Explain biochemical mechanism for the occurance of hemolysis in inherited pyruvate kinase deficiency
Erythrocytes are totally dependent on glycolysis
ATP is required for the maintenance of Na+/K+ transporting-
ATPases
Cells swell and lyse without ATP
Reticulocytes lack pyruvate kinase (PK), but possess mitochondria that generate ATP by oxidative phosphorylation
Differentiate between pyruvate kinase deficiency and glucose 6-phosphate dehydrogenase deficiency
Pyruvate Kinase (PK) deficiency
Severity of anaemia depends on the % of PK deficiency
Less than 5% activity is fatal.
Affected isoform found only in erythrocytes.

Glucose 6 Phosphate deficiency
Genetic disease
Leads to NADPH dificeincy in erythroctyes resulting in haemolytic anemia
Over 400 mutation but only a few are symptomatic
Asymptomatic individuals may develop haemolytic deficiency caused by precipitating factors such as oxidants, drugs, favism, infection, neonatal jaundice.
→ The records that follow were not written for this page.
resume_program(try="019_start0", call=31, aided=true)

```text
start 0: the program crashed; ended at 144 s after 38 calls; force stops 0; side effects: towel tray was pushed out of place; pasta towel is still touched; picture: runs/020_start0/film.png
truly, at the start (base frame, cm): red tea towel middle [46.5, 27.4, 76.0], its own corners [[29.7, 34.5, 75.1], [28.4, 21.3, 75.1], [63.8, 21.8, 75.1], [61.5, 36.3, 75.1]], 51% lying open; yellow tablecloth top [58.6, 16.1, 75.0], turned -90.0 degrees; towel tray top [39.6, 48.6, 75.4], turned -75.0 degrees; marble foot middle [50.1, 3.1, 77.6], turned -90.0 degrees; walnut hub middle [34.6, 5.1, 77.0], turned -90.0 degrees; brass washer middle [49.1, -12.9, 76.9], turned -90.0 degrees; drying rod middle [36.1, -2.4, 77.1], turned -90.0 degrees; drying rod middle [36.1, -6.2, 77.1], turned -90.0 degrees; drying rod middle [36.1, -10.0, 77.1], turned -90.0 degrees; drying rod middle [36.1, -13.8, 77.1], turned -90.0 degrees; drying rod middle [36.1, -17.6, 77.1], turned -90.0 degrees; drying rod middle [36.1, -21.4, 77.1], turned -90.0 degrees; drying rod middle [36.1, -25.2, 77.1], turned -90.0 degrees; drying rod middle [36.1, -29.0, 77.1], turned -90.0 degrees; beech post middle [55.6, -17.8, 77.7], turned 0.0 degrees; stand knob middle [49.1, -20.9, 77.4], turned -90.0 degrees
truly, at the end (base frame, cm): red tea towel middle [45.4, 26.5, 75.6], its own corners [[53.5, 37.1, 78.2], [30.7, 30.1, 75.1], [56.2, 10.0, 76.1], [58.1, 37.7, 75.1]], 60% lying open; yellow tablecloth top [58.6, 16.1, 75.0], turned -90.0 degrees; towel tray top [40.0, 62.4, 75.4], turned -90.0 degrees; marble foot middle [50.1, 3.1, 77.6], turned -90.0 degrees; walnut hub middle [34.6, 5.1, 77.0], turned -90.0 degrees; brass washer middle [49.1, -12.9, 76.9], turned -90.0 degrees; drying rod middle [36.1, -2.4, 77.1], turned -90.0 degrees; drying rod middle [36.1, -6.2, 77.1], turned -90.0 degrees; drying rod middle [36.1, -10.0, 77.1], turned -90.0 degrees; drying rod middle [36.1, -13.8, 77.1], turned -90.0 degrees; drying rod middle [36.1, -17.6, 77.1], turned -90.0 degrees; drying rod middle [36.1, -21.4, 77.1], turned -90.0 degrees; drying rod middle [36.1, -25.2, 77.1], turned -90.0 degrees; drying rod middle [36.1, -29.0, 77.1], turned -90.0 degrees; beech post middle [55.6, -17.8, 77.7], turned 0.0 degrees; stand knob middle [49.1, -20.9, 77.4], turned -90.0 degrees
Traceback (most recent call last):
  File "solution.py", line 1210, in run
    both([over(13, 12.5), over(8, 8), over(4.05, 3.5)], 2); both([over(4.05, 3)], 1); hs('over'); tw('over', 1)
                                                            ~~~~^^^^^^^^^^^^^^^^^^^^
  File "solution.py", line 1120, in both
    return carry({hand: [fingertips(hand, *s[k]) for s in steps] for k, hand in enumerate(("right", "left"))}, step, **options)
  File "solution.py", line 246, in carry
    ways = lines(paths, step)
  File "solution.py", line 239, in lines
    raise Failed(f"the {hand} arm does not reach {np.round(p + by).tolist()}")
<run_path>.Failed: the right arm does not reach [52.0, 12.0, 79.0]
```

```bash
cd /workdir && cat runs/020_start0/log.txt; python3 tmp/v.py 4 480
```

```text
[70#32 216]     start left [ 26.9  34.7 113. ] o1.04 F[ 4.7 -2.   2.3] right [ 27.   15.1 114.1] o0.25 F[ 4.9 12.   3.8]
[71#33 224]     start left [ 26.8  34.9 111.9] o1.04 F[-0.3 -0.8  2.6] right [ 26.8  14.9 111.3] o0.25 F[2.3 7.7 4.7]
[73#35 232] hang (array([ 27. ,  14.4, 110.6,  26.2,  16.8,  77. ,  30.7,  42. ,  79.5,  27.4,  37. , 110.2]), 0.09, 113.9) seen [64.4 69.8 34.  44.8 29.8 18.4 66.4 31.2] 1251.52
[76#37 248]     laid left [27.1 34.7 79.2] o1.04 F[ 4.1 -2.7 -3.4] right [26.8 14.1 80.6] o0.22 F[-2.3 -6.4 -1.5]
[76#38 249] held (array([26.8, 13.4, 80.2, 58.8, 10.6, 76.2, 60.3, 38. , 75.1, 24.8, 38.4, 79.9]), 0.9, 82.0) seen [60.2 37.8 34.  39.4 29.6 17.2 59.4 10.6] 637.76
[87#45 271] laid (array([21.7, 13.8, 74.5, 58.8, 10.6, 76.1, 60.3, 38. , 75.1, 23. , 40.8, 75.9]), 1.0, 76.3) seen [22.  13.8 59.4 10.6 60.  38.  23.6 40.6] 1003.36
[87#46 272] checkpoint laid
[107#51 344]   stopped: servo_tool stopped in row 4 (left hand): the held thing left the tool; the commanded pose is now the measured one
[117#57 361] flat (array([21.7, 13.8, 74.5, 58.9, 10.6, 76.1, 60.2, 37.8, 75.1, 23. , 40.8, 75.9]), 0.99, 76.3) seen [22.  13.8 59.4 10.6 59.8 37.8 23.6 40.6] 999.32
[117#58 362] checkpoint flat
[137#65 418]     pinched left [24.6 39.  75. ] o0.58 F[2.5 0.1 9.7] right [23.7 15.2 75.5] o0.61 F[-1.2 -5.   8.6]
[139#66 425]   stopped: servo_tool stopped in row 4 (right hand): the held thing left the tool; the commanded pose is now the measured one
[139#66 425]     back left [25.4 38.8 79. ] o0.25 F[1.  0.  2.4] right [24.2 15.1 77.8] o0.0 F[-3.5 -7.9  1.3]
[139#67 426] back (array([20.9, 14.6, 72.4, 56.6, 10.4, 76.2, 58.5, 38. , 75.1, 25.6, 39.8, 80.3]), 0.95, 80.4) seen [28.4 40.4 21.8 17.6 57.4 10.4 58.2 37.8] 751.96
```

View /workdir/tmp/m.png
Describe the effects of methanol and ethylene glycol poisoning
Initial effects of MeOH poisoning include impaired vision. MeOH slowly metabolizes to formaldehyde by alcohol dehydrogenase. Formaldehyde is then rapidly converted into formic acid causing metabolic acidosis.
Ethylene glycol poisoning is used as an antifreeze that is sweet to taste but odorless. It is absorbed via the GI tract and primarily metabolized in the liver. Alcohol dehydrogenase converts ethylene glycol into glycoaldehyde which eventually results in glycolate which interferes with some hepatic enzymes and is responsible for metabolic acidosis.